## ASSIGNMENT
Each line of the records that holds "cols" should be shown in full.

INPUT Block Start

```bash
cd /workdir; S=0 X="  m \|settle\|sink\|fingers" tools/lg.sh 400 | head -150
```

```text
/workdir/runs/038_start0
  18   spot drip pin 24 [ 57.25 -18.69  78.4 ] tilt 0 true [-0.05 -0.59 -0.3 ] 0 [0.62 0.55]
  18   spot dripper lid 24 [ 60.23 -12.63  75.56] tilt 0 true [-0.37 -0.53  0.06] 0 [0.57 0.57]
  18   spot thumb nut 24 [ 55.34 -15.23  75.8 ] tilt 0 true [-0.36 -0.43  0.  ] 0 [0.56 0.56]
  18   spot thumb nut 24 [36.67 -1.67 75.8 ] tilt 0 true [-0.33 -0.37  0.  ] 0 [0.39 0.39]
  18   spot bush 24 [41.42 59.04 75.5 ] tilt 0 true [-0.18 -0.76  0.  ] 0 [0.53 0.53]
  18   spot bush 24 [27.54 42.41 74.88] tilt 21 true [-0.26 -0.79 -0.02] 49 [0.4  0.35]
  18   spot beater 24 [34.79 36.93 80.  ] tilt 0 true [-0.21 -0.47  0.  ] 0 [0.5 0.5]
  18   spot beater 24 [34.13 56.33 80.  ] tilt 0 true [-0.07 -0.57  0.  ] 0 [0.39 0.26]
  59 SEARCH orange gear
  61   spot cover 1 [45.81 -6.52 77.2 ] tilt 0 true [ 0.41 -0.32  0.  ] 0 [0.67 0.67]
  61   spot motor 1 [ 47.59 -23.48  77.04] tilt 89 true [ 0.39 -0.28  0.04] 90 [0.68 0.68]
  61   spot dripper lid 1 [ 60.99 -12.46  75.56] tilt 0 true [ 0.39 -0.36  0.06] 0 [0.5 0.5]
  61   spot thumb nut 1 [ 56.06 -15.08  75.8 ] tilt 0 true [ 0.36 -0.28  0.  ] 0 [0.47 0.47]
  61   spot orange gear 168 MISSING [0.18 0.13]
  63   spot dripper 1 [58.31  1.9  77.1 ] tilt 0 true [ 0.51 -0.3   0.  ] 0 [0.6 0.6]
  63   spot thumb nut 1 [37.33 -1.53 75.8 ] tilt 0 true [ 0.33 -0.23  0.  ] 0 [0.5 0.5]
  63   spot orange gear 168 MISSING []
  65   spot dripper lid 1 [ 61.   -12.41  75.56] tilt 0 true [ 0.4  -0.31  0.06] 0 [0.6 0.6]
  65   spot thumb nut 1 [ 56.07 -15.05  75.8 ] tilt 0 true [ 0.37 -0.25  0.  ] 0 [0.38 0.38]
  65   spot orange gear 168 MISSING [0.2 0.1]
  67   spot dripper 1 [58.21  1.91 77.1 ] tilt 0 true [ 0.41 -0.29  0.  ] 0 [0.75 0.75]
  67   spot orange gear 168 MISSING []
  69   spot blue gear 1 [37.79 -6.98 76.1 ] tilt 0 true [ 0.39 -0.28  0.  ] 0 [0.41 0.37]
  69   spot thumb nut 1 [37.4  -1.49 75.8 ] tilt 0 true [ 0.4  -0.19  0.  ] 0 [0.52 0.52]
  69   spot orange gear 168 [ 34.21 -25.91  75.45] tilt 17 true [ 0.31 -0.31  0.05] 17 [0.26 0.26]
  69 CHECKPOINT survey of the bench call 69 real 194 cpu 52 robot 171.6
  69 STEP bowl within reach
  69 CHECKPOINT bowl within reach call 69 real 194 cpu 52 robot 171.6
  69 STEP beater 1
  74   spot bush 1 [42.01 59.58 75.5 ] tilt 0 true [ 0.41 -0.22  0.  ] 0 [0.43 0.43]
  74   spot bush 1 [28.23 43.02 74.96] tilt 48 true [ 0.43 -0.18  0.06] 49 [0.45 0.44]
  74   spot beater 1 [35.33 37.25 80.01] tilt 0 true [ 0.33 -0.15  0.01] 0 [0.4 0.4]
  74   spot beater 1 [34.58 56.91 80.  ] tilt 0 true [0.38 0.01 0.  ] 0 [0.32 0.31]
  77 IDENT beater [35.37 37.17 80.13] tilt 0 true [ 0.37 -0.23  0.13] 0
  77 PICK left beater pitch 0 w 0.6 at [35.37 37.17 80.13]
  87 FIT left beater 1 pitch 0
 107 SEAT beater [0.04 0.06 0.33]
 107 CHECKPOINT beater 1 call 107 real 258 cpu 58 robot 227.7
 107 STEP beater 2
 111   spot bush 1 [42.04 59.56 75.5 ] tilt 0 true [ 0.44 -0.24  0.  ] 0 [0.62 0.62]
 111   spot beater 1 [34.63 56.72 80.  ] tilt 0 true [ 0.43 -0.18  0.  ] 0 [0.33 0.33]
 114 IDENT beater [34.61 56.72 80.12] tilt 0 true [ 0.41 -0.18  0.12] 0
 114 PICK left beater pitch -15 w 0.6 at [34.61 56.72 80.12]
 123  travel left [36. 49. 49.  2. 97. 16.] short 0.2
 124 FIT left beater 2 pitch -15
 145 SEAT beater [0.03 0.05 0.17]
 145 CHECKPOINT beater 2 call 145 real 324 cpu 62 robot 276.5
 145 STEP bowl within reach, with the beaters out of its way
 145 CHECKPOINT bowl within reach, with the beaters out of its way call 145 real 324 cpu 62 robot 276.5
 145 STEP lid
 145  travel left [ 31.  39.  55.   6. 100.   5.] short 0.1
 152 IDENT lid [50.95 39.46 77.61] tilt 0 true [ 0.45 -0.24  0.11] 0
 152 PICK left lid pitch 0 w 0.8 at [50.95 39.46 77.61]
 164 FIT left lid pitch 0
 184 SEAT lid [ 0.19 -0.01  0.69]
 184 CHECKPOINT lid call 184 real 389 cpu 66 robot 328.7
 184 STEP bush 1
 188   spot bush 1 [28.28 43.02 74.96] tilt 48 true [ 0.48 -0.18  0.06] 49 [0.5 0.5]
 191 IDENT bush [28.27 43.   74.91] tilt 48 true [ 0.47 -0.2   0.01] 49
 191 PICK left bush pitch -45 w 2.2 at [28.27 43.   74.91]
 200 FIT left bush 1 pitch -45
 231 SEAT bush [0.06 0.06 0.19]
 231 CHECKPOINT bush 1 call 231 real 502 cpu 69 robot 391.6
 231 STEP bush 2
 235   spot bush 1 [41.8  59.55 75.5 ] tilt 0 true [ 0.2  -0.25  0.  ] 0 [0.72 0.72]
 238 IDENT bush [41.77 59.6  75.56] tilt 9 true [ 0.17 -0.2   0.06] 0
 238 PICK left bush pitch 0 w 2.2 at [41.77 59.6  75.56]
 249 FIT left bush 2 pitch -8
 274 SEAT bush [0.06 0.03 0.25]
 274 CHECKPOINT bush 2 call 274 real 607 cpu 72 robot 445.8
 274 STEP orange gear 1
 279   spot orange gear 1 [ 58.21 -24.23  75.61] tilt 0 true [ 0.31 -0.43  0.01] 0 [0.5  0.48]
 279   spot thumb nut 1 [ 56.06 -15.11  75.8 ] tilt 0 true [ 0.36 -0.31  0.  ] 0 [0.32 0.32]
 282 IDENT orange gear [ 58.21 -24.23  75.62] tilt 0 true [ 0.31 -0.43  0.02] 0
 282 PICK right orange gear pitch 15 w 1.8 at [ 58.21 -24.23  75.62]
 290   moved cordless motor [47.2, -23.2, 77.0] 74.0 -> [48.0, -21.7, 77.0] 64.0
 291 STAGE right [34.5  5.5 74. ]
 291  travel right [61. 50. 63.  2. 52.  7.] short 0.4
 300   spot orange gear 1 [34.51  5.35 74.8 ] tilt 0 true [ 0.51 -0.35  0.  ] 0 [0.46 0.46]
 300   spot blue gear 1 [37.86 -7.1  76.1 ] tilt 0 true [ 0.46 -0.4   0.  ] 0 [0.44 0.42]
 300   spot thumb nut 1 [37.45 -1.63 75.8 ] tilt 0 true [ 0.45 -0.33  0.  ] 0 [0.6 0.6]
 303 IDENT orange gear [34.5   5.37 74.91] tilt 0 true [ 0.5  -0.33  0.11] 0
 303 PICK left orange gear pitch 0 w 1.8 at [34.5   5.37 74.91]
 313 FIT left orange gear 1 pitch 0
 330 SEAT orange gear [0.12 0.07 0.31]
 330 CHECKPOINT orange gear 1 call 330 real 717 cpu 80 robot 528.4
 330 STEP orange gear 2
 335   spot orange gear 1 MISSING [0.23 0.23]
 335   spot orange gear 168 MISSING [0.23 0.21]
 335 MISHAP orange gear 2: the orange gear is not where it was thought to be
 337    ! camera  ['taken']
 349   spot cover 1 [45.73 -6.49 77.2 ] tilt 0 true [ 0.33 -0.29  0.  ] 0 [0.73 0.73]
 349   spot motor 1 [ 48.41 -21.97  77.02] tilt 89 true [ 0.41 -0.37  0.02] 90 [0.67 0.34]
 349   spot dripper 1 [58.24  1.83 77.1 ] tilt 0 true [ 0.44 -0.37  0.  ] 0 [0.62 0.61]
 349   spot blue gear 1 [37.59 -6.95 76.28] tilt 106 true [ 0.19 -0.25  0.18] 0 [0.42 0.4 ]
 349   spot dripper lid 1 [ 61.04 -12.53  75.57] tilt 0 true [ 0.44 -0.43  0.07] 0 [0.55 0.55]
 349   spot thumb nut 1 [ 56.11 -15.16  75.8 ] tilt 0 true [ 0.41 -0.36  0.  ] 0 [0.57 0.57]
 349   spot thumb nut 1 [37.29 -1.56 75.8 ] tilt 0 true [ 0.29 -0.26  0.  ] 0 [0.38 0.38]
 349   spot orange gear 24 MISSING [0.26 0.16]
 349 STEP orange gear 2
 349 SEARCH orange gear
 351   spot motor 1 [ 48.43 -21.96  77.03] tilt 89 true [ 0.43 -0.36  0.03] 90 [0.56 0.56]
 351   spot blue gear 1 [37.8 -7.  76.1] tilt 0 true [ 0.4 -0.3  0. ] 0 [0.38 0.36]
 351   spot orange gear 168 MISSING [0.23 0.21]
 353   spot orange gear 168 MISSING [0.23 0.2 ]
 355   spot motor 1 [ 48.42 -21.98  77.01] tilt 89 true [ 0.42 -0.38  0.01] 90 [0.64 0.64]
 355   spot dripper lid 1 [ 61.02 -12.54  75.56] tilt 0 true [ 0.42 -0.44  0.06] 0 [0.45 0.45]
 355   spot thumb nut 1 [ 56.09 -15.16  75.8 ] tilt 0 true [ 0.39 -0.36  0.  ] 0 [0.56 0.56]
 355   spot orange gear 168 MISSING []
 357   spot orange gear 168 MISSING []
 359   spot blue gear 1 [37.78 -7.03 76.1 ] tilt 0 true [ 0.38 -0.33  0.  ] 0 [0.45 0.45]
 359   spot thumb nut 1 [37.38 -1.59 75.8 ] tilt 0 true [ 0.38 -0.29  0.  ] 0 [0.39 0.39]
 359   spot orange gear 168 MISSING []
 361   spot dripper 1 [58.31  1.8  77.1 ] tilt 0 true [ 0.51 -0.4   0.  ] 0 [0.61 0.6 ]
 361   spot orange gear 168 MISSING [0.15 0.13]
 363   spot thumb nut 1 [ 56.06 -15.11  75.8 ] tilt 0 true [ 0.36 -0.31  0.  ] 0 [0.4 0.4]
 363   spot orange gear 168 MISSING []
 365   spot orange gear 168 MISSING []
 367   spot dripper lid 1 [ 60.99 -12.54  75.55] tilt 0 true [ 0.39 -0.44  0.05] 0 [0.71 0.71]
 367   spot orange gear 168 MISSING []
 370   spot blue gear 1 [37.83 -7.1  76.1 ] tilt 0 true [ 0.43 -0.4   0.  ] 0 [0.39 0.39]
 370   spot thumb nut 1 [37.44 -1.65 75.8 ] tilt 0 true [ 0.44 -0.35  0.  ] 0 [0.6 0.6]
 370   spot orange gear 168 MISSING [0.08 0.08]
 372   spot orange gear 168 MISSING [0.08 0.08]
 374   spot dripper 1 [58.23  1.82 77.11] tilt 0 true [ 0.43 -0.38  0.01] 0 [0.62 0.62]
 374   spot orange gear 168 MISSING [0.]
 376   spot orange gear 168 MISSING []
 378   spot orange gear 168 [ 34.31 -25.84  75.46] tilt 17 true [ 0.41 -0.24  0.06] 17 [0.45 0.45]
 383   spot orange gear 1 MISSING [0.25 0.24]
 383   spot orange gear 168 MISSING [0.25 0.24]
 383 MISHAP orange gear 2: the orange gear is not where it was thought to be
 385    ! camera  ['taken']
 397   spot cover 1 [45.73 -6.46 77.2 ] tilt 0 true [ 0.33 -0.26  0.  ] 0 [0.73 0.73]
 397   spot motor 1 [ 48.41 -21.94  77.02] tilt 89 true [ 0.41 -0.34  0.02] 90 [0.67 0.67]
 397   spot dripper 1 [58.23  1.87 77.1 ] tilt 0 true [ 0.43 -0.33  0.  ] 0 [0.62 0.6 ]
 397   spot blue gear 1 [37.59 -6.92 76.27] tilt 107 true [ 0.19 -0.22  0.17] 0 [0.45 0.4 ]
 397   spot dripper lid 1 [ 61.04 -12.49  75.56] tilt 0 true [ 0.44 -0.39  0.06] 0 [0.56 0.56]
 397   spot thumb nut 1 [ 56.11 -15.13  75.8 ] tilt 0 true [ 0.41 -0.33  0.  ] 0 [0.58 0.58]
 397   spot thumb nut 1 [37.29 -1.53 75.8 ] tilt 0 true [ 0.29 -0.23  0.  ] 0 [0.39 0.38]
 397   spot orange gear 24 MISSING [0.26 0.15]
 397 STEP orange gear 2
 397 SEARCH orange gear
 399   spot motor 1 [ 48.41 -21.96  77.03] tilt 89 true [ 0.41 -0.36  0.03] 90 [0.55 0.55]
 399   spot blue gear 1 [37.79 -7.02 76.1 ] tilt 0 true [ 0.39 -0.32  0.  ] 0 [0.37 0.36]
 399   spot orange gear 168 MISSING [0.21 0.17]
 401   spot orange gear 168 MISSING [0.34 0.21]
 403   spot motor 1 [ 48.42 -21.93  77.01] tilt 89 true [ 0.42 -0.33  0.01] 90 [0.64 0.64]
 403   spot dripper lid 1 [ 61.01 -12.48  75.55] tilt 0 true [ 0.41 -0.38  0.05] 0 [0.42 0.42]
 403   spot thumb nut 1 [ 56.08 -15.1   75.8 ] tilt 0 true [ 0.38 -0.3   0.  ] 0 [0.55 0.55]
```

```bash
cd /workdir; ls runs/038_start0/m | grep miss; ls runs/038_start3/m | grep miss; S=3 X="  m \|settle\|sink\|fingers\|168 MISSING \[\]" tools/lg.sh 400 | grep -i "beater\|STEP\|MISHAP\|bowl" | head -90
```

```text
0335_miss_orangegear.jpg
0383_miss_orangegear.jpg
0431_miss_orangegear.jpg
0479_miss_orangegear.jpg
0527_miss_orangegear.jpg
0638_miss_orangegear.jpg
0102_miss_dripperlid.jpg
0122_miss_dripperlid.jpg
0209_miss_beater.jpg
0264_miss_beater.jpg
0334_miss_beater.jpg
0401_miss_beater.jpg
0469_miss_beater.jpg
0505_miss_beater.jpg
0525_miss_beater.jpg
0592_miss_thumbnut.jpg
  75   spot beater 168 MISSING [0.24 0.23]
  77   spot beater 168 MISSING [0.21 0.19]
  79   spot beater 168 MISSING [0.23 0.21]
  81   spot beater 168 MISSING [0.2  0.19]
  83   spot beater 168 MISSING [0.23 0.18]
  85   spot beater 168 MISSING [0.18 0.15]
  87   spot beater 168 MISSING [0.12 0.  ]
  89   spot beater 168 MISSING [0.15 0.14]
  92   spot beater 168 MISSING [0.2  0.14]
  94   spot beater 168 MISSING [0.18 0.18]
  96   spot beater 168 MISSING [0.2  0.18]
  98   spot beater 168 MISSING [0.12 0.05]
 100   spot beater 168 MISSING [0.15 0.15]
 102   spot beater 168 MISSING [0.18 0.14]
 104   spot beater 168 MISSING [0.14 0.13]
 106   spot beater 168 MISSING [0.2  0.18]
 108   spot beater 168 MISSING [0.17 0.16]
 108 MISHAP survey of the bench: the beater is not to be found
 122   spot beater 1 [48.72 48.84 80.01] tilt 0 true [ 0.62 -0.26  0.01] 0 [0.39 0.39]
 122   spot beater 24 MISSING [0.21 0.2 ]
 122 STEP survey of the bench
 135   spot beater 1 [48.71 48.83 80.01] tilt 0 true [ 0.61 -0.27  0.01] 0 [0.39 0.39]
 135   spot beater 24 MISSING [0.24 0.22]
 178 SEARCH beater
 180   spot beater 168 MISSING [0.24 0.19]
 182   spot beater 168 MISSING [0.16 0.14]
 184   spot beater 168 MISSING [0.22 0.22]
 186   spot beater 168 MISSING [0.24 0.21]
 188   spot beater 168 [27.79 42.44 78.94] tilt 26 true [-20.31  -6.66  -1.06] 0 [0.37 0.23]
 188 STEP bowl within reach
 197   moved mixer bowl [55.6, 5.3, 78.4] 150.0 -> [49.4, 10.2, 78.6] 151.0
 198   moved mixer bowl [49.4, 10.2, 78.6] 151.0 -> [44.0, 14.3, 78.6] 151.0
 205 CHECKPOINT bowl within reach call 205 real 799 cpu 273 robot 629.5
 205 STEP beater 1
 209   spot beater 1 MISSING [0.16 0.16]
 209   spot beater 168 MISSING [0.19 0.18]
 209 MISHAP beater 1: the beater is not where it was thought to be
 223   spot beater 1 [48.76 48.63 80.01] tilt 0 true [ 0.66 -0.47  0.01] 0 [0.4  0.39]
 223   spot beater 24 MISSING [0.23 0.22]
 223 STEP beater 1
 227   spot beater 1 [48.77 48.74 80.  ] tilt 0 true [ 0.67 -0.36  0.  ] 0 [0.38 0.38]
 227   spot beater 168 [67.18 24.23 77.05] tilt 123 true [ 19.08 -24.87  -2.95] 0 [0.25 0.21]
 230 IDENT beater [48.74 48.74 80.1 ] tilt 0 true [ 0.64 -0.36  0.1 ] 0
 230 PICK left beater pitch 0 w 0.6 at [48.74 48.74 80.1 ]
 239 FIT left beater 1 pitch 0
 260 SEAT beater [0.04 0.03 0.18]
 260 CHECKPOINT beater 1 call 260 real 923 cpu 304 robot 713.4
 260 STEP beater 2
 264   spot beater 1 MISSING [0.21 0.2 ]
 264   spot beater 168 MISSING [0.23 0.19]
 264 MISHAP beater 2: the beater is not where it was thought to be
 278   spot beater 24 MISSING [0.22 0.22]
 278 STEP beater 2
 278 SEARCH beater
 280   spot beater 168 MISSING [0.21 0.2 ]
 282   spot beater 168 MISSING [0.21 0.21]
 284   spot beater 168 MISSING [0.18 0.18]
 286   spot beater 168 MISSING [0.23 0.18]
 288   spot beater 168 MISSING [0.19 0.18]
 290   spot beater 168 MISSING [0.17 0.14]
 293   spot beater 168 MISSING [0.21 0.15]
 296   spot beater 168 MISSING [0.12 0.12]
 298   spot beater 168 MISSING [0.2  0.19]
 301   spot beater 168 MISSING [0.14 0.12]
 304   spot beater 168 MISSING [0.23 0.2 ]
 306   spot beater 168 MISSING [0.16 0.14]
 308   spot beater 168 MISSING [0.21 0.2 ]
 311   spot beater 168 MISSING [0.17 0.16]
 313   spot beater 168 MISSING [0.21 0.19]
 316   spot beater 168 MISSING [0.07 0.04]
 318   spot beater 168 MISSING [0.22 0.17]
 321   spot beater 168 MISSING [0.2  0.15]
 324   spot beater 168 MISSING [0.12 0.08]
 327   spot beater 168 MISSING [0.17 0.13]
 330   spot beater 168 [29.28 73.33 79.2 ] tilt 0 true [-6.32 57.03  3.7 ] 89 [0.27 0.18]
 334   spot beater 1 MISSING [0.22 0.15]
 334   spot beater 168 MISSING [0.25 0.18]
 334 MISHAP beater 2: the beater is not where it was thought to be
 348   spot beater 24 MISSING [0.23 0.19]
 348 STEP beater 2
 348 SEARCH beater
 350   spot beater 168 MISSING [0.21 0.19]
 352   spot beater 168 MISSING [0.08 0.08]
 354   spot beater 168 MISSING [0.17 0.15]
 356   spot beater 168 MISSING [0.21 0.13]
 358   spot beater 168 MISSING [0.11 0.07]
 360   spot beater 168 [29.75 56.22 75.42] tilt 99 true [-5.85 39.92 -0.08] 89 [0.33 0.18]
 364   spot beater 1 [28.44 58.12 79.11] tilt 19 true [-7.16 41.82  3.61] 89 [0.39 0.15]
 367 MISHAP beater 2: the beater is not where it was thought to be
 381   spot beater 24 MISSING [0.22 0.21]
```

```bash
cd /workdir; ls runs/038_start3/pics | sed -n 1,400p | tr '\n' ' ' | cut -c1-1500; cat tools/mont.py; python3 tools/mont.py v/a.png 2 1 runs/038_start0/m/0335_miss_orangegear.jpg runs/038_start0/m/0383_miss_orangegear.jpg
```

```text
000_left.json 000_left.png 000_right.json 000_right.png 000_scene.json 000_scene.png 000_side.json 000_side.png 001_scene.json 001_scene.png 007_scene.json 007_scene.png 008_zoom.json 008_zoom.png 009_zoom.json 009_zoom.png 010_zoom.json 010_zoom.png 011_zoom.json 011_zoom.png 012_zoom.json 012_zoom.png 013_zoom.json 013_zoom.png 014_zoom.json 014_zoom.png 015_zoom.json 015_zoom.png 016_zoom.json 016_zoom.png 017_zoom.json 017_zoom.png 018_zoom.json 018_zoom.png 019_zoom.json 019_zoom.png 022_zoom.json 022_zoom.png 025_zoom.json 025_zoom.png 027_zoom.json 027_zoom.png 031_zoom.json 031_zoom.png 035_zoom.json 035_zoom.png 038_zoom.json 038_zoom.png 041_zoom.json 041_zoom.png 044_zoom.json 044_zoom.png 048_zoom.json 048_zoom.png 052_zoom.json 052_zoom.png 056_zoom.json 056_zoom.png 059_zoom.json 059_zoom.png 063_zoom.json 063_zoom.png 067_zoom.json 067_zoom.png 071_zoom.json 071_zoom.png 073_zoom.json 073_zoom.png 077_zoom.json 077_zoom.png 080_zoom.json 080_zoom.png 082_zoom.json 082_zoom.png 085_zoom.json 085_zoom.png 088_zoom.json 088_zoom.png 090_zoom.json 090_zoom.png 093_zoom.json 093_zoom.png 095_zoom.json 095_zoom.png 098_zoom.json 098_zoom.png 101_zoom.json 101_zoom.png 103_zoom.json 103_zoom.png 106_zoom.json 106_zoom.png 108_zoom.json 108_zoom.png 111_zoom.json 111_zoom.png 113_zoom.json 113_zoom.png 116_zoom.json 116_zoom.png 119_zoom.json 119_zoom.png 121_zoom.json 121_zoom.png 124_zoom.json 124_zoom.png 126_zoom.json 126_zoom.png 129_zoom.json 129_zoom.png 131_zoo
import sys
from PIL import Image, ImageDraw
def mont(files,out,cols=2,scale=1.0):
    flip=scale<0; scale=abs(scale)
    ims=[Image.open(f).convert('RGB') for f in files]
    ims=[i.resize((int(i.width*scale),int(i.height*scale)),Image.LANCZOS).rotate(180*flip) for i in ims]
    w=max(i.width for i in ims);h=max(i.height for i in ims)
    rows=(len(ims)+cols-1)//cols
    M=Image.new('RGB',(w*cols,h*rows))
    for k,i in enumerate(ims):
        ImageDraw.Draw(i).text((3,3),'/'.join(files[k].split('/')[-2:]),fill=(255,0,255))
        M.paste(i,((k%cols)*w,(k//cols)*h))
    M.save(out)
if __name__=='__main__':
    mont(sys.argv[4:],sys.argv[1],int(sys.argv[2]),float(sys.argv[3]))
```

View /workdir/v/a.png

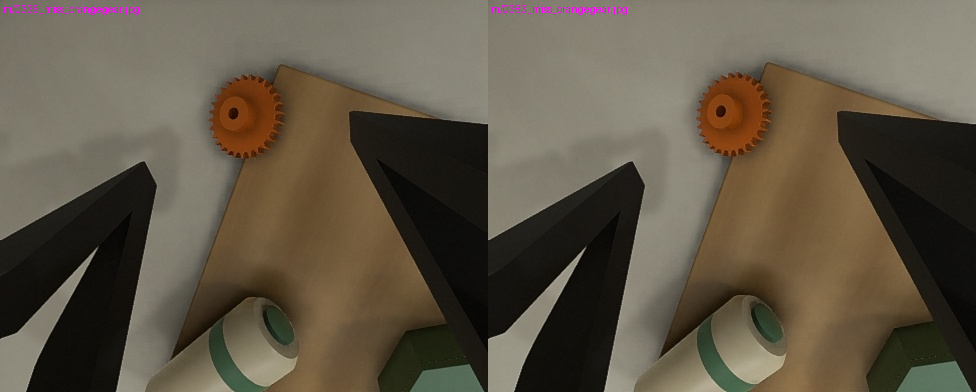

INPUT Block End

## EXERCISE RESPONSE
def mont(files,out,cols=2,scale=1.0):
    rows=(len(ims)+cols-1)//cols
    M=Image.new('RGB',(w*cols,h*rows))
        M.paste(i,((k%cols)*w,(k//cols)*h))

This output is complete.